The U.S. military was seeking a long term replacement for the Humvee under the Future Tactical Truck Systems (FTTS) program, which was seeking to introduce a Maneuver Sustainment Vehicle and a Utility Vehicle. Navistar International and Lockheed Martin's proposals for the Utility Vehicle were selected for competition as well as the Armor Holdings proposal for the Maneuver Sustainment Vehicle. In August 2006 they were tested at the Aberdeen Proving Ground. Following this evaluation they were parked in The Pentagon courtyard for evaluation by higher-ranking military officials. The JLTV program incorporated lessons learned from the earlier and now halted Future Tactical Truck Systems (FTTS) program and other associated efforts.

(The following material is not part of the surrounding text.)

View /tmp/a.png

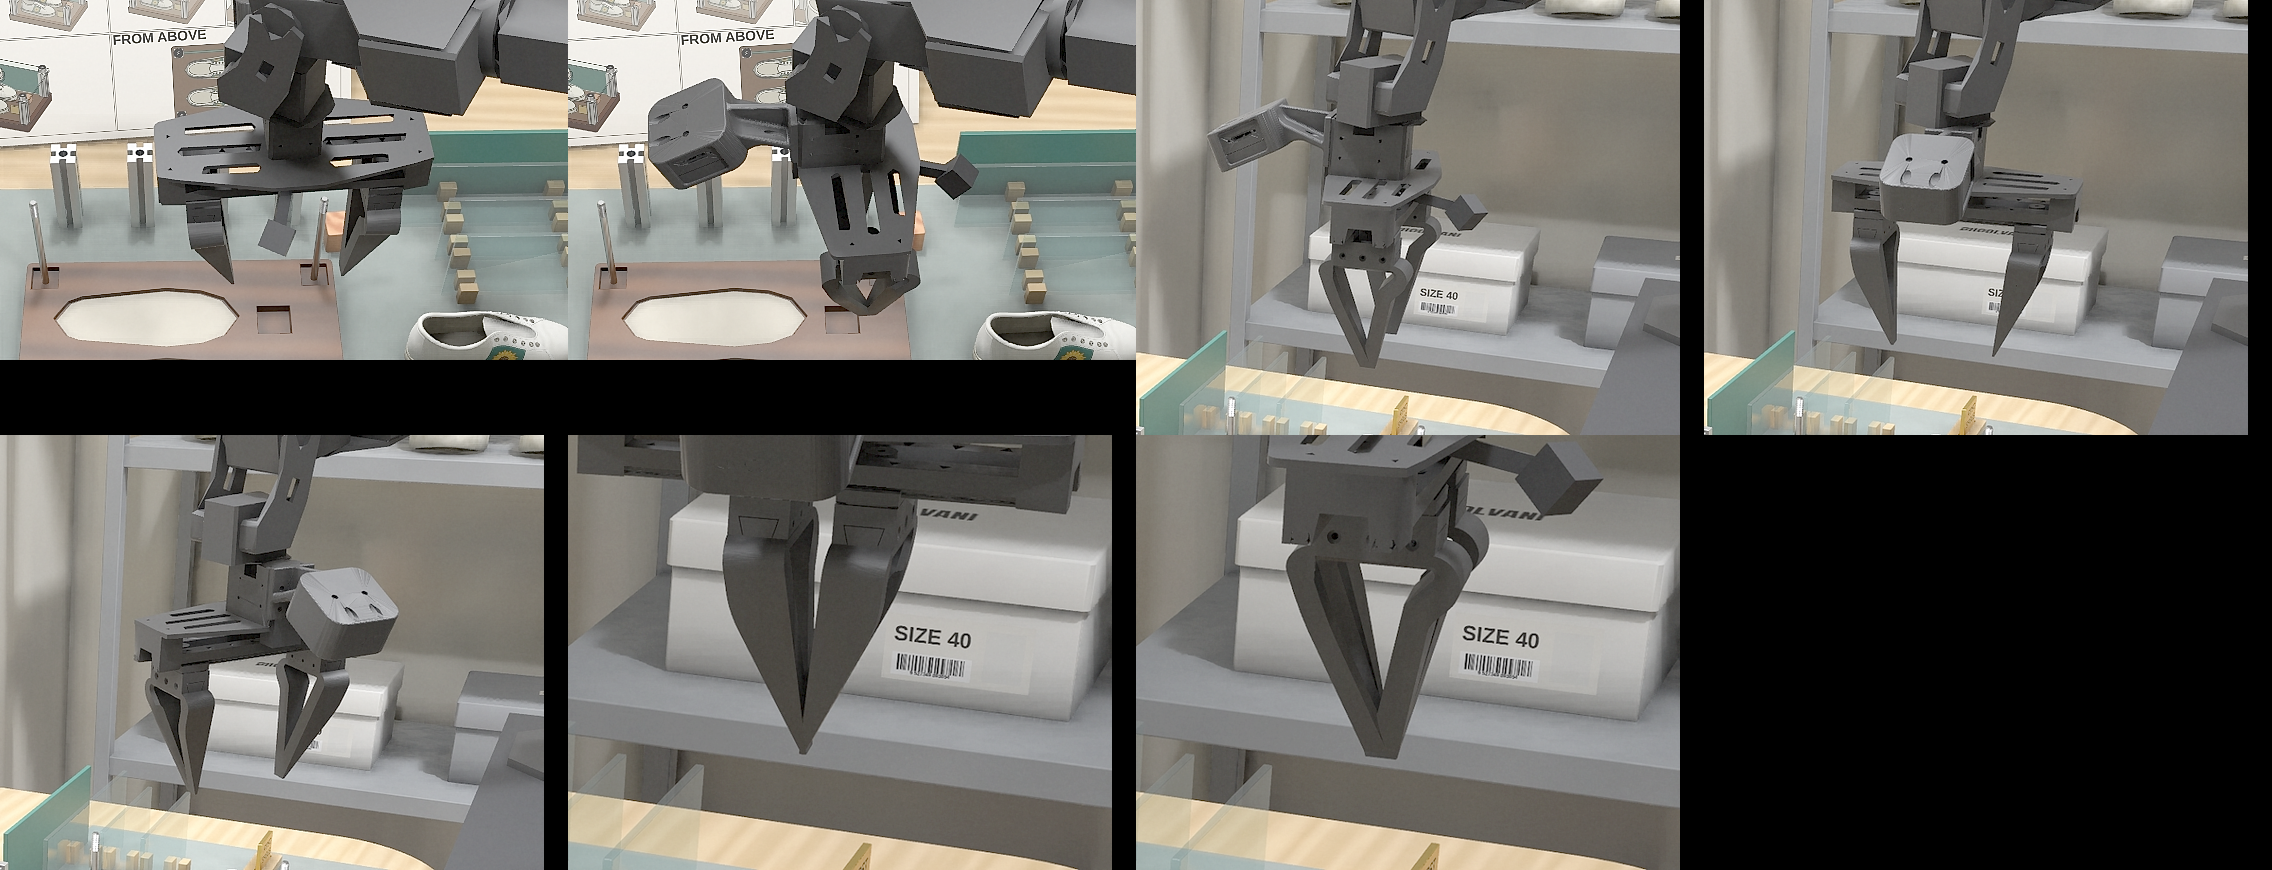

The Office of Naval Research has also funded several projects to research other technologies that may be implemented on the Humvee replacement, including the Shadow RST-V and Georgia Tech's ULTRA AP, a combat concept vehicle based on the F350 chassis, but with a "blast bucket" passenger compartment, and Ultra 3T, a project with more advanced (but unproven) technologies.

In early 2011, DARPA initiated the eXperimental Crowd-derived Combat-support Vehicle (XC2V) Design Challenge to find a replacement design for the Humvee for which Local Motors served as a hub for the challenge. The challenge specifically aimed for a Combat Reconnaissance and Combat Delivery & Evacuation vehicle. The design entries were open for voting on March 4. On June 27, a Local Motors XC2V was premiered at Carnegie Mellon University's National Robotics Engineering Center in Pittsburgh with President Obama attending. On June 28, 2011, DARPA announced the selection of Local Motors’ XC2V FLYPMode as the winner of the competition. It was selected among 162 entries. The XC2V went on to compete with vehicles from TARDEC's FED program such as British Ricardo's FED ALPHA which appears to have been selected over FED BETA.

The JLTV program (including numbers required and pricing) evolved considerably as the program developed and requirements stabilized. Oshkosh's L-ATV was selected as the winner of the JLTV program on 25 August 2015. The company was awarded a $6.75 billion low rate initial base contract with eight options to procure the first 16,901 vehicles for both the Army and Marines. Oshkosh CEO, Charles Szews, said the production contract award would involve more than 300 suppliers in 31 states across the country. The Army initially refused to detail why the L-ATV was chosen over its competitors (AM General and Lockheed Martin), likely owing to anticipations of protests from either or both of the losing bidders, these to be submitted within ten days of contract award.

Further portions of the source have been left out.